You just ain't got it
any more
i say

you know...

the passion

as he frowns back at me
through the bathroom mirror

Tomas

Thursday, December 29, 2005

holiday spirit?

Sunday, December 18, 2005

dang..... 2 posts in one day...... 'sup w/that ?

SO

there's this guy
in our neighborhood
from down the hill
who walks his dog
from his car

we live on a dead-end street

and every now and then
while i sit outside
smoking a ciggie

he'll drive by
at like 5 mph
dog trotting along the street

he
talking on his cell
dog
lifting his leg
now and again

SO

this dog is as grey in the chops
as this guy in the car
and
yeah
well

maybe it is a little chilly outside
this time of year

yet even with the odds at
7 to 1
i'm betting on the dog


Tomas

Hypocrite

Ultimatum



I gave my wife
an ultimatum
the other nite

it was stupid
built exponentially
frustration to the nth power


thing is
i HATE
ultimatums

tell me

this…

or…

and I’ll choose

or…

every time

if nothing else
outa’ spite

i gave my wife
an ultimatum
the other nite
doesn’t matter what it was
nothing (ultimately) matters

i was happy when she accepted my apology
and so very proud of her
when she chose

or…


Tomas

Sunday, December 04, 2005

Perceptions




in Looking out



to touch
is to
perceive
as bubbles fighting
to reach the surface
descending panic
in ascending motion
whole
and spherical
and silent
rushed to break
the water's edge
and vanish!




Tomas

Wednesday, November 23, 2005

Annual Thanksgiving Day poem

Thanksgiving is my favorite holiday.
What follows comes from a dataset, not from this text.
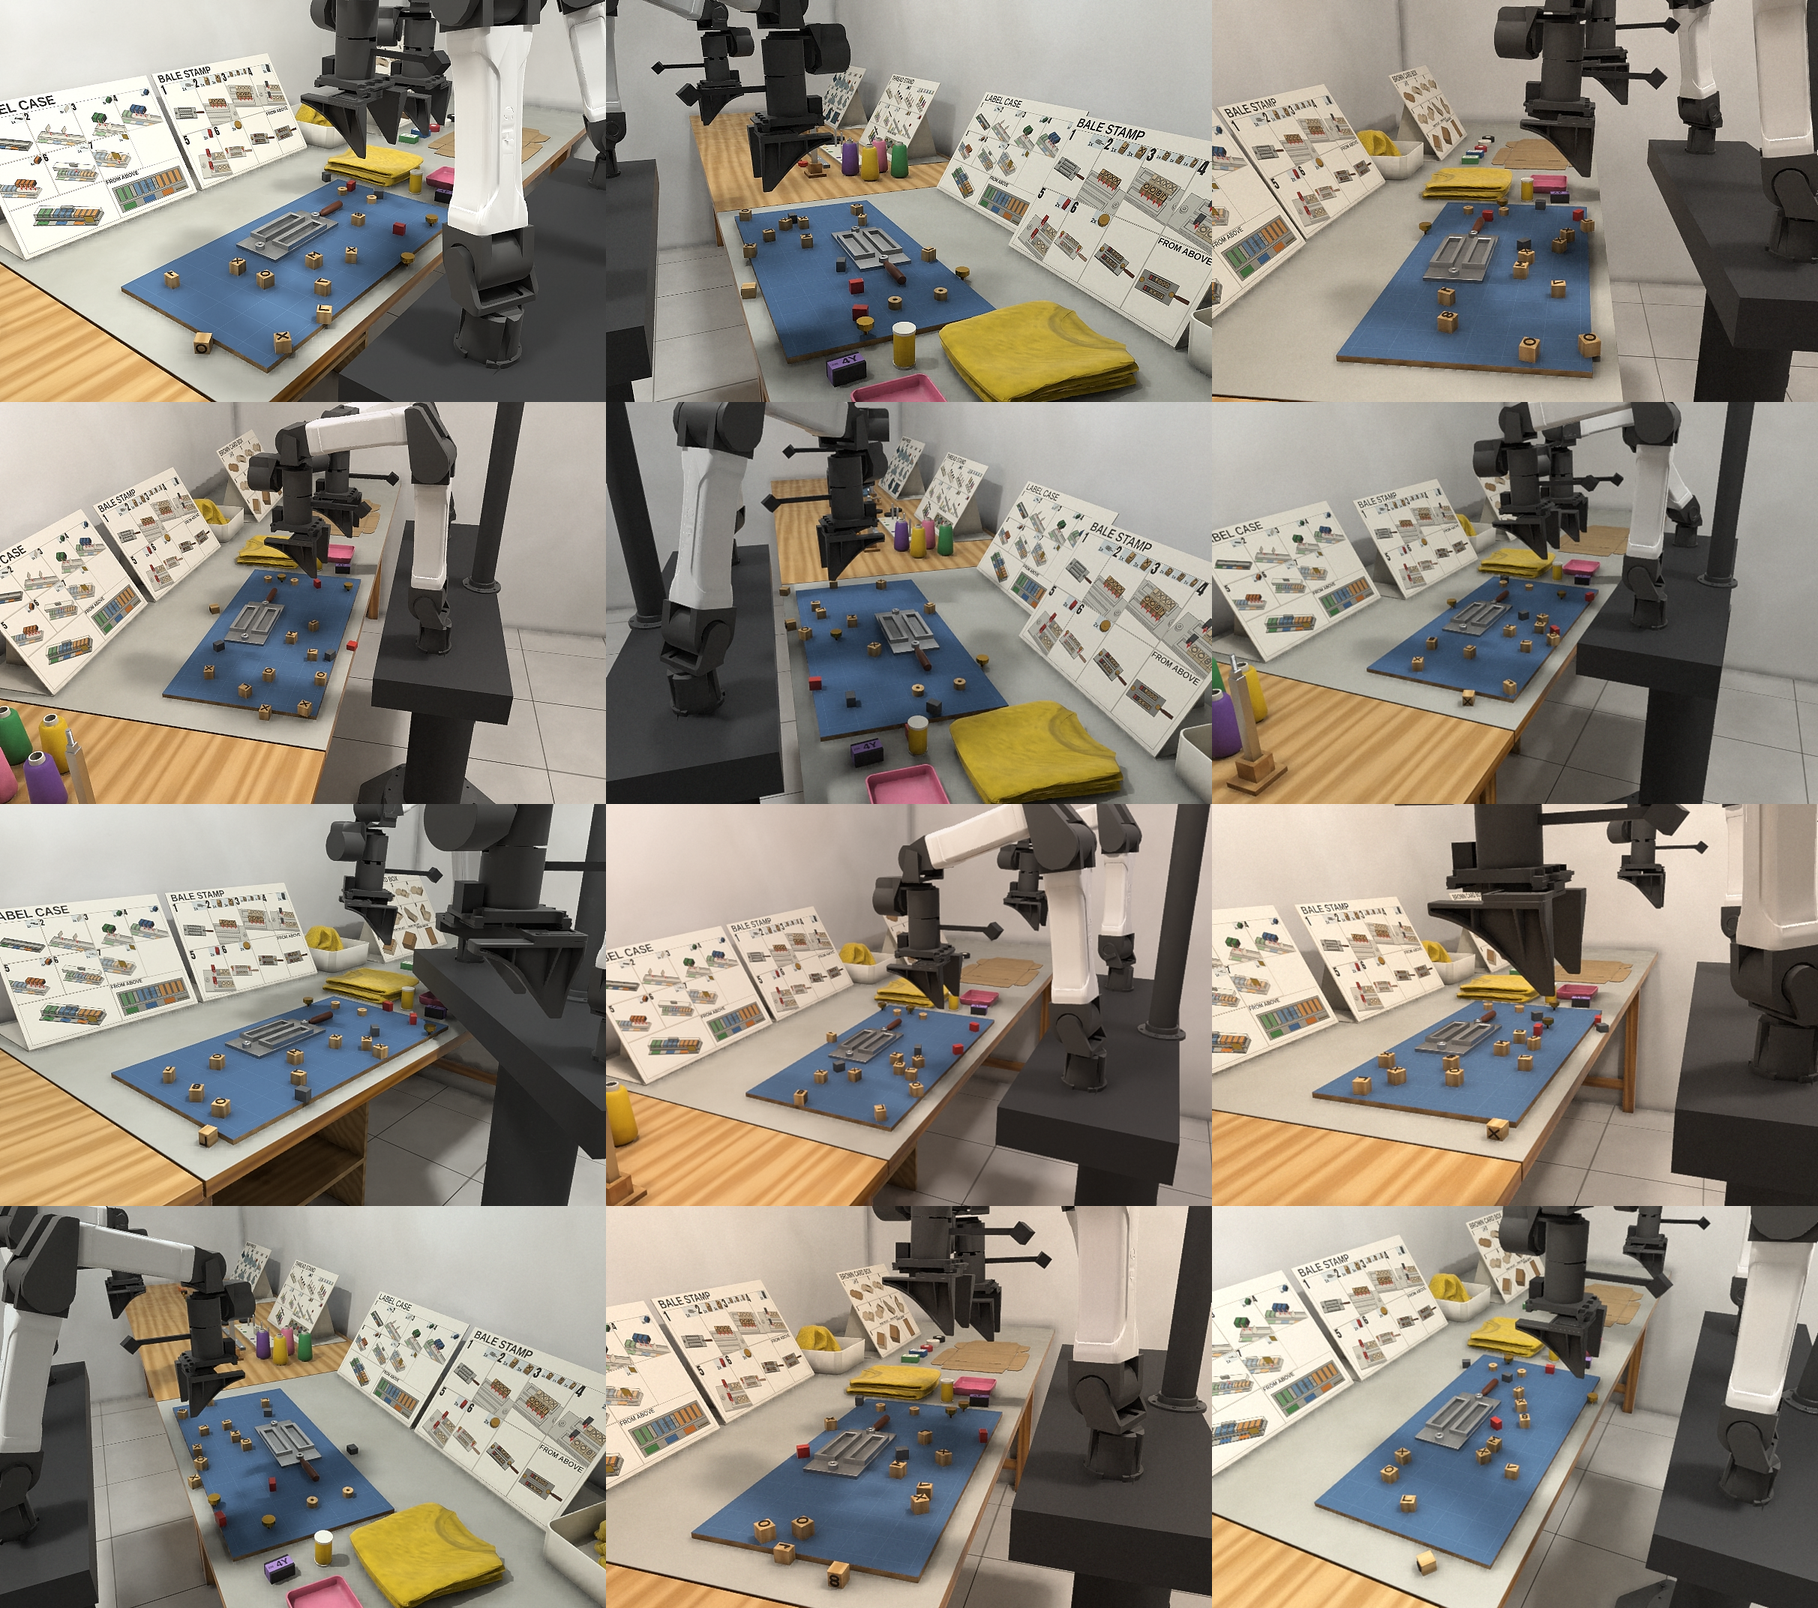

I truly reflect on all I have to be thankful for. (well there is the food and the beer as well !!)



Thanks Given


i am thankful for my new home
safe and warm and cozy

thank you Karla
for opening your mind and letting your perfect spiritual self inside
and for declaring our love by marriage
i love you
i adore you

thank you Emma Claire
for the artistic and creative spirit you bring into my life
and reminding me that age is not a definition

thank you hannaH
for sharing secrets with me... trusting your 'step-dad'
and for every single hug you have given me (physical or otherwise)

thank you mom
for molding me in such a wild and good natured and wondrous manner
you ARE the best

thank you to my siblings for all your love and...

Anna.... for being the pillar of reality in a not so reality based family
(i'm still jealous of your latest Harley)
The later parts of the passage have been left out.